Article ID: | iaor2000979 |
Country: | South Korea |
Volume: | 23 |
Issue: | 4 |
Start Page Number: | 213 |
End Page Number: | 224 |
Publication Date: | Dec 1998 |
Journal: | Journal of the Korean ORMS Society |
Authors: | Suh Yung-Ho, Lee Jeong-Ho |
Since the late 1980s, an increasing number of neural network models have been studied in the areas of financial prediction and analysis. The purpose of this study is to investigate the possibility of building a neural network model that is able to construct a profitable trading strategy in the Korean Stock Market. This study classifies stocks into the future market winners and losers from the publicly available accounting information and builds portfolios based on this information. The performances of the winner portfolios and the loser portfolios are compared with each other and against the market index. The empirical result of this research is consistent with the traditional fundamental analysis where it is claimed that the financial statements contain firm values that may not be fully reflected in stock prices without delay.

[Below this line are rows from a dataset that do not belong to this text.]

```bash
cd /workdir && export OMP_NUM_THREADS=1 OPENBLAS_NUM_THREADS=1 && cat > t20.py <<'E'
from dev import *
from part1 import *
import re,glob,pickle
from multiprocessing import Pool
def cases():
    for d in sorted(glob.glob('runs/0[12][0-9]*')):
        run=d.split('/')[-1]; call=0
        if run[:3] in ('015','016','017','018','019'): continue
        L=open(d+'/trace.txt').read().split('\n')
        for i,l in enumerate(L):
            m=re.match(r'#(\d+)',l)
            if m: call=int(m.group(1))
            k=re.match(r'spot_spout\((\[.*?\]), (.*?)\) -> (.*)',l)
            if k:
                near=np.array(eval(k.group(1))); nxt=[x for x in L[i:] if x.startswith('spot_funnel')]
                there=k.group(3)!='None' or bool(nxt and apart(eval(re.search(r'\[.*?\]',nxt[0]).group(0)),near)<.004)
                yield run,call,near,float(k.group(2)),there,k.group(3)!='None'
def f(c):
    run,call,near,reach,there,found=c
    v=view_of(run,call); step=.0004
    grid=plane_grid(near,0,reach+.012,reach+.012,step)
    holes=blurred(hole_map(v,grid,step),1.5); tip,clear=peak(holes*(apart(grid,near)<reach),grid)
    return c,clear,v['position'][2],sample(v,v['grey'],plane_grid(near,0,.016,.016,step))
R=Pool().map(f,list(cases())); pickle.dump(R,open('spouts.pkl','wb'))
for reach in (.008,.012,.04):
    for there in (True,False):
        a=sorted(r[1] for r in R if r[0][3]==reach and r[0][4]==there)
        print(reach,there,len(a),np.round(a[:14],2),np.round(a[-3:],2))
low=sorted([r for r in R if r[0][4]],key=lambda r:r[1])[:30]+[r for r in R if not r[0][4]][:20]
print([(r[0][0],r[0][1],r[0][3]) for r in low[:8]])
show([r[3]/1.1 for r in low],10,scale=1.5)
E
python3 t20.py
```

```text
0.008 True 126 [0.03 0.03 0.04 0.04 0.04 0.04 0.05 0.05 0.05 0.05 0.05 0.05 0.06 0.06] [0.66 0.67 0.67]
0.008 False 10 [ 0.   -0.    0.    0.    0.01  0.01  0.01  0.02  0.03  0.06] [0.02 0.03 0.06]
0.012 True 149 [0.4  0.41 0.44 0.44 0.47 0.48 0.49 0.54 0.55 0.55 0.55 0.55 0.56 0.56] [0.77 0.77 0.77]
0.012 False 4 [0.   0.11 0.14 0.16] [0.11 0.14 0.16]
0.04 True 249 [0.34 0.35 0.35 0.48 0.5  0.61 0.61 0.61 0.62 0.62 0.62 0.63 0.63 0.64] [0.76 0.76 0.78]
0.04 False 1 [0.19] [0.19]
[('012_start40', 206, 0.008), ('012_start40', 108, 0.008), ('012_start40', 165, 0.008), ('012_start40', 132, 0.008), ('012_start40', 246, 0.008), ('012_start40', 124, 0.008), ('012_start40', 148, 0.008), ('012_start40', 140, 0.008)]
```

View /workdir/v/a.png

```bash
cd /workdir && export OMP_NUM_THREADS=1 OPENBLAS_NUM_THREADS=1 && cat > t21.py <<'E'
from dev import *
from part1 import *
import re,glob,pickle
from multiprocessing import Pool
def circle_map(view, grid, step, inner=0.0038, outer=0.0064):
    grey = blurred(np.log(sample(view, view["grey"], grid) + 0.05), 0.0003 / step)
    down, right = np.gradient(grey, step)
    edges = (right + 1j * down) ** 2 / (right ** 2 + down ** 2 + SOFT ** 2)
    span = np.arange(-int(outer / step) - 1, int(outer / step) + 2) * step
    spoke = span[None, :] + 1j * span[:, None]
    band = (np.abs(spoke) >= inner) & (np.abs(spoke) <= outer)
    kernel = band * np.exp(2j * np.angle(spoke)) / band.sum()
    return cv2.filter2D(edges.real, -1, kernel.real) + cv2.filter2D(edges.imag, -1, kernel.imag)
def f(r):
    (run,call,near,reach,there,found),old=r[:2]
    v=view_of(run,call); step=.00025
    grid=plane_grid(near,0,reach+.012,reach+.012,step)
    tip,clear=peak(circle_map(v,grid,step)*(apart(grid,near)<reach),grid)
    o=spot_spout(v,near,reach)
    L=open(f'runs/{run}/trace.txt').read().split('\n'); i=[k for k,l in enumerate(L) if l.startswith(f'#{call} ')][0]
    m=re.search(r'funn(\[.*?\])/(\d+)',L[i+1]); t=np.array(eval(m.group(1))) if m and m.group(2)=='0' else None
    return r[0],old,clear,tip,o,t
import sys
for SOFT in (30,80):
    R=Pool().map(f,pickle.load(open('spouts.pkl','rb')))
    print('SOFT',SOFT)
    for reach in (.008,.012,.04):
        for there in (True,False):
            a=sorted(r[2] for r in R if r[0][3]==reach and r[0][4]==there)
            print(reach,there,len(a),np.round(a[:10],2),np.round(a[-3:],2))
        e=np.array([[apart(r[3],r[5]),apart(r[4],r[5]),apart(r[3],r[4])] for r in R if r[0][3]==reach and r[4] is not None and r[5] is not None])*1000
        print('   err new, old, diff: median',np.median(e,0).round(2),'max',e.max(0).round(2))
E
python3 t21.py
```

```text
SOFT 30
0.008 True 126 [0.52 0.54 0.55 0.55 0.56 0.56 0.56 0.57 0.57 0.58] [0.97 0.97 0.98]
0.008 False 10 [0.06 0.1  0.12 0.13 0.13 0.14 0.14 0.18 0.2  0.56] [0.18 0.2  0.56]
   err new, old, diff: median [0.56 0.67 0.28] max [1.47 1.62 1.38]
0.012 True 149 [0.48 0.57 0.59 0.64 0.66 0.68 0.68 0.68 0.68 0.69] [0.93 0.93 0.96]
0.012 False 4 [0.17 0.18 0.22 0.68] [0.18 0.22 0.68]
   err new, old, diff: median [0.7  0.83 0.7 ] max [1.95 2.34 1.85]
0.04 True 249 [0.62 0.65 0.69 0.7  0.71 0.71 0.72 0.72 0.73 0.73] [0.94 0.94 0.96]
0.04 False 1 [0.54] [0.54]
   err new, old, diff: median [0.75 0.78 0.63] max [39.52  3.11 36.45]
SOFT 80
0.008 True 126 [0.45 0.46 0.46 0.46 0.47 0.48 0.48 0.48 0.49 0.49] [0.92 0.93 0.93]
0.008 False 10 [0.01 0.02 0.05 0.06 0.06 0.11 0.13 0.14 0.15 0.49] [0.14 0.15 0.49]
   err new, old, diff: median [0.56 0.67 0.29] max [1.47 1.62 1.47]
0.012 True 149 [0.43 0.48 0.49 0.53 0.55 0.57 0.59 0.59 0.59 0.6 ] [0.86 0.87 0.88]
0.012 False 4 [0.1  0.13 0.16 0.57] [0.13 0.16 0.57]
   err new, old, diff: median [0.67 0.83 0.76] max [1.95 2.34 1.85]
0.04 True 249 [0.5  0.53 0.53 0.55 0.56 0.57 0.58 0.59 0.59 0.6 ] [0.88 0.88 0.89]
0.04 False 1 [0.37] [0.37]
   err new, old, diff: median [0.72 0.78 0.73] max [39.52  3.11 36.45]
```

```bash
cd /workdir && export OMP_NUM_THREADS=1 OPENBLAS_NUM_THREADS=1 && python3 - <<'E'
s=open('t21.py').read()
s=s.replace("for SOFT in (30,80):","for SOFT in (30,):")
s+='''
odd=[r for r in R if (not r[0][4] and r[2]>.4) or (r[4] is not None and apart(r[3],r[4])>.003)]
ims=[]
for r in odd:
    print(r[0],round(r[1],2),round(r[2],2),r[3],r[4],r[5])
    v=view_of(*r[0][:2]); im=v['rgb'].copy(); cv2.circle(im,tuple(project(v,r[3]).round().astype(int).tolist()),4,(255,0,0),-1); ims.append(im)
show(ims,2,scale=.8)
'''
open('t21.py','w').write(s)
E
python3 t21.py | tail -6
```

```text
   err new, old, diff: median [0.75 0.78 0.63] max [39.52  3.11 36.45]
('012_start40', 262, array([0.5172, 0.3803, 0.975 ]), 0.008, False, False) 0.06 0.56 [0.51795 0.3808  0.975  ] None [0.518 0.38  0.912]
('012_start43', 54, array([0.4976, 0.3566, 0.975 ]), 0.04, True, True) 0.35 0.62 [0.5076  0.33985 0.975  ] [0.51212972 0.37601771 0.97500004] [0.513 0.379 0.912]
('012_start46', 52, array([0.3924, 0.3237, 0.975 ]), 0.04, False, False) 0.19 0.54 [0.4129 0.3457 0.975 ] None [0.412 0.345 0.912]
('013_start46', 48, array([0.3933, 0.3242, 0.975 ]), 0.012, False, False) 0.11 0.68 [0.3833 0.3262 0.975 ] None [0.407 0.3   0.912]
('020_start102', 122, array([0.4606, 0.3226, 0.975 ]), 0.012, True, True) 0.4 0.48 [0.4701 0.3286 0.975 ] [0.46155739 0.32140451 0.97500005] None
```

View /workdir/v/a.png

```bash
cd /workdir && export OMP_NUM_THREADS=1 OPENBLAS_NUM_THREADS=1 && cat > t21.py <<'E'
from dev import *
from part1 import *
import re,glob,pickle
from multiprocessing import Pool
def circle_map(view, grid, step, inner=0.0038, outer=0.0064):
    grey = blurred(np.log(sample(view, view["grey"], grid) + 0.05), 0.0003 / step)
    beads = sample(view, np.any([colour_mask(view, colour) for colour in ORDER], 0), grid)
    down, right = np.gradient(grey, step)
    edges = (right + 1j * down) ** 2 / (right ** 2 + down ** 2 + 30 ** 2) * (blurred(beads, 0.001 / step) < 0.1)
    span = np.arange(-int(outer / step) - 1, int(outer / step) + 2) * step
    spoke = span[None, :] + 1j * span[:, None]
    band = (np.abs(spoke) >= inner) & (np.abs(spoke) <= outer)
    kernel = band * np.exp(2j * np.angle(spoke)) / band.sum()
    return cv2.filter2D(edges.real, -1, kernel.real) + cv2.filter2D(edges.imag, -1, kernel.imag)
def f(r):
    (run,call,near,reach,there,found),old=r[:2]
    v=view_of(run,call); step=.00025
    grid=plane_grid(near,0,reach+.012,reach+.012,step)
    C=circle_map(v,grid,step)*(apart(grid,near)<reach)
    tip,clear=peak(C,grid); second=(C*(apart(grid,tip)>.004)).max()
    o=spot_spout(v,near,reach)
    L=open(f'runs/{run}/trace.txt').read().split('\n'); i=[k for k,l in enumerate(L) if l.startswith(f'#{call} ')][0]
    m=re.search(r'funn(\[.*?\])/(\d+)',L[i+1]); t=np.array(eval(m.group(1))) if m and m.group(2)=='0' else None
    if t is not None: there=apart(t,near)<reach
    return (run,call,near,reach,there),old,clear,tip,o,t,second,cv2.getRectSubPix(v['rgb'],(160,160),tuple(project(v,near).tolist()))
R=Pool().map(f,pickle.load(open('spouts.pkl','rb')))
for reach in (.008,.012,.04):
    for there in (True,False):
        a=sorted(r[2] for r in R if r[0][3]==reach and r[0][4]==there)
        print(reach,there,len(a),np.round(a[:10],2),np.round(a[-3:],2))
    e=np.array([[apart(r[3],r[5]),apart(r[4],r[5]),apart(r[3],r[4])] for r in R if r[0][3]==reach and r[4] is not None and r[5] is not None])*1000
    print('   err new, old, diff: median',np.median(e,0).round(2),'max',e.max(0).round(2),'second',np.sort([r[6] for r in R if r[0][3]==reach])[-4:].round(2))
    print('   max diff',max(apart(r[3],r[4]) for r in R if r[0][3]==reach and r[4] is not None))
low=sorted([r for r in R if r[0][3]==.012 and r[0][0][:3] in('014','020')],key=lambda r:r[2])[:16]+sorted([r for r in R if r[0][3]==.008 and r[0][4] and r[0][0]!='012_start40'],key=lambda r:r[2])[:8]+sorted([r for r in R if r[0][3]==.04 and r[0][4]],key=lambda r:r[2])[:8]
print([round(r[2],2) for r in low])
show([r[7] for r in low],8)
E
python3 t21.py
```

Despite the supporting empirical evidence, it is somewhat inconclusive as to whether or not the abnormal return in excess of market return is the result of the extra knowledge obtained in the neural network models derived from the historical accounting data. This research attempts to open another avenue using neural network models for searching for evidence against market efficiency where statistics and intuition have played a major role.